Nepal’s Economy at a Critical Crossroads: War Shock, Crackdown on Big Industrialists, and the Race to Exit the Grey List Kathmandu. The global economy is once again entering a phase of uncertainty, and for a small, import-dependent country like Nepal, the ripple effects are becoming increasingly visible. Escalating tensions in the Middle East have pushed international oil prices upward, while domestically, a wave of strict actions against major industrialists has triggered a different kind of economic tremor. Caught between external shocks and internal policy tightening, Nepal’s economy now stands at a fragile and defining moment.
Kathmandu. The global economy is once again entering a phase of uncertainty, and for a small, import-dependent country like Nepal, the ripple effects are becoming increasingly visible. Escalating tensions in the Middle East have pushed international oil prices upward, while domestically, a wave of strict actions against major industrialists has triggered a different kind of economic tremor. Caught between external shocks and internal policy tightening, Nepal’s economy now stands at a fragile and defining moment.
The immediate impact of the Middle East conflict is being felt through rising petroleum prices. As fuel costs increase, transportation expenses surge, creating a cascading effect across the economy. Prices of essential goods—from food items to construction materials—are climbing rapidly, putting pressure on household budgets. This inflationary trend is weakening consumer purchasing power, which in turn is slowing demand in the market. What begins as an external shock is gradually spreading into domestic economic activity, raising concerns about broader slowdown.
At the same time, the government’s intensified crackdown on large industrialists and business groups has opened a new debate. Authorities have framed these actions as necessary steps to enforce financial discipline and uphold the rule of law, particularly in the context of Nepal’s efforts to exit the international financial “grey list.” Addressing financial crimes and improving transparency are indeed critical to restoring global confidence. If implemented fairly and transparently, such measures could strengthen Nepal’s financial credibility and improve its standing among international investors in the long run.
However, the short-term implications are far more complex. Large business houses form the backbone of Nepal’s economy—they are major borrowers from banks, key employers, and significant taxpayers. When such figures are arrested or placed under investigation, their businesses often face disruption. This raises immediate concerns within the banking sector. If these businesses fail to repay loans on time, non-performing loans (NPLs) could rise sharply. An increase in NPLs puts pressure on banks’ liquidity, reduces their capacity to issue new loans, and can slow down overall economic momentum.

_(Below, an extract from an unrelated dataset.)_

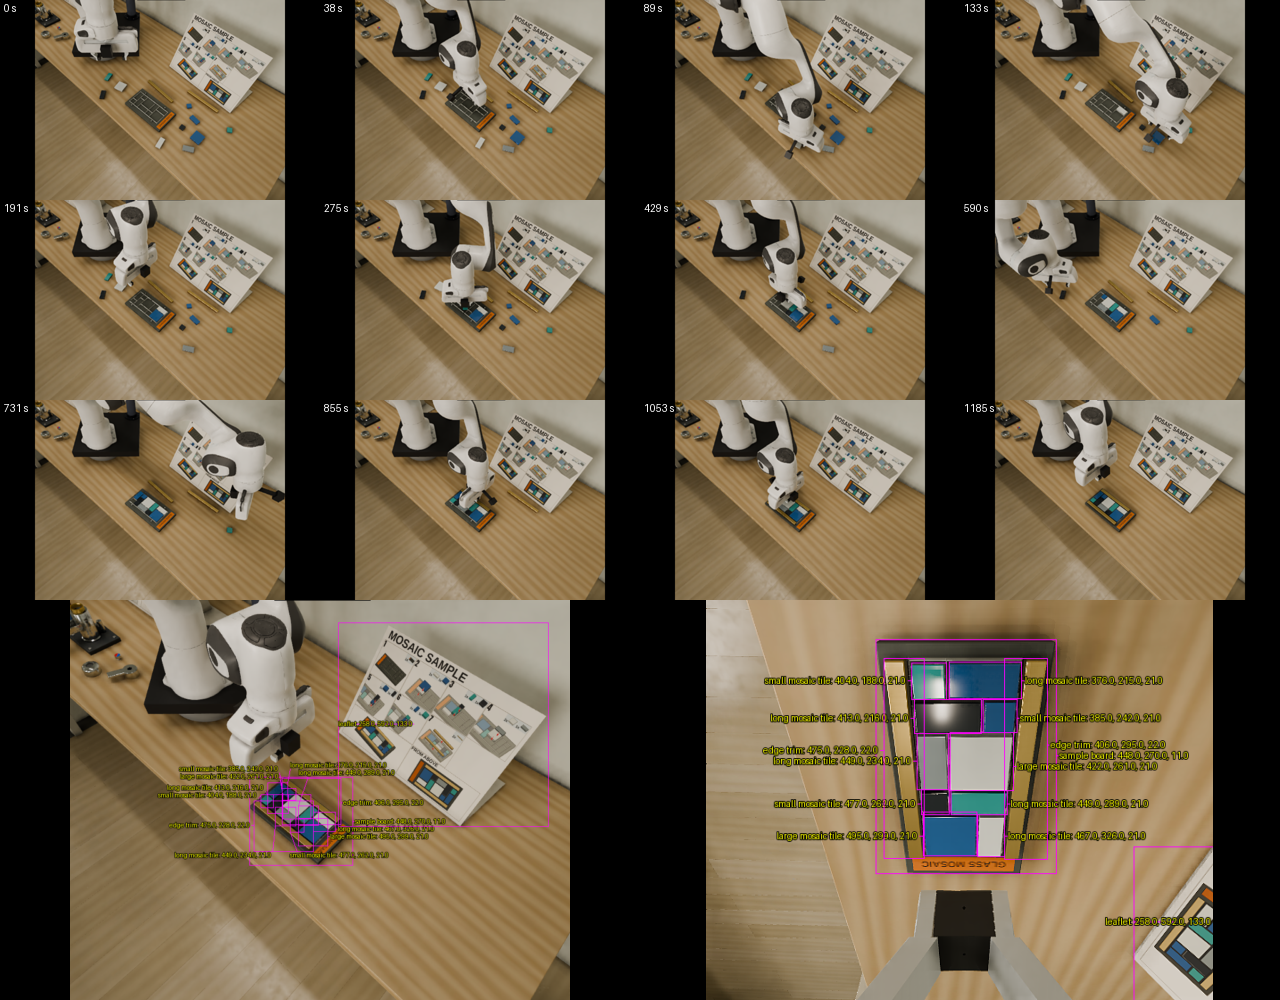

Beyond the numbers, there is also a psychological dimension. Signals of instability in the financial system can erode public confidence. Depositors may begin to question the safety of their savings, creating unnecessary panic in extreme scenarios. While Nepal’s regulatory framework and central bank oversight make a systemic banking collapse unlikely in the near term, the risks cannot be dismissed if the situation escalates without careful management.
Employment is another critical area of concern. Large industries directly and indirectly employ thousands of workers. If these enterprises weaken or halt operations, job losses could follow. Rising unemployment would further reduce consumption, creating a negative feedback loop—lower demand leading to lower production, which in turn leads to further economic contraction.
Government revenue is also at stake. Major businesses contribute a substantial portion of tax income. A slowdown in their operations would reduce government revenue, making it harder to fund development projects, infrastructure, and social programs. Combined with external economic pressures, this could strain public finances and complicate fiscal management.
On the international front, perception matters. Frequent arrests or legal actions against major business figures could create the impression that Nepal is a difficult place to do business. This perception may discourage foreign investment, delay partnerships, and weaken trade relationships. In a global environment where capital flows toward stability, such signals can be costly.
Yet, this situation is not purely negative. There is a strong case for reform. If the government’s actions are rooted in transparency, evidence, and due process, they could clean up systemic irregularities and promote fair competition. Most importantly, progress in combating financial crime is essential for Nepal to exit the grey list. Achieving this would unlock significant long-term benefits—improved access to international finance, stronger investor confidence, and a more resilient financial system.
The real challenge lies in balance. Enforcing the law is essential, but so is maintaining a stable and predictable investment climate. If the crackdown is perceived as targeted or politically motivated, it could damage business confidence and push investors into a “wait-and-see” mode. That hesitation alone can slow economic activity even without structural damage.
In conclusion, Nepal’s economy is currently under dual pressure—external shocks from global conflict and internal uncertainty driven by policy actions. The steps taken today will have both immediate and long-term consequences. The crackdown on industrialists could either become a turning point toward a cleaner, more credible economy, or, if mishandled, deepen uncertainty and slow growth further.
The question, therefore, is not simply whether banks will collapse—it is whether Nepal can turn this moment of crisis into an opportunity for structural reform, or whether missteps will push the economy into deeper instability. The answer will shape the country’s economic trajectory in the years ahead.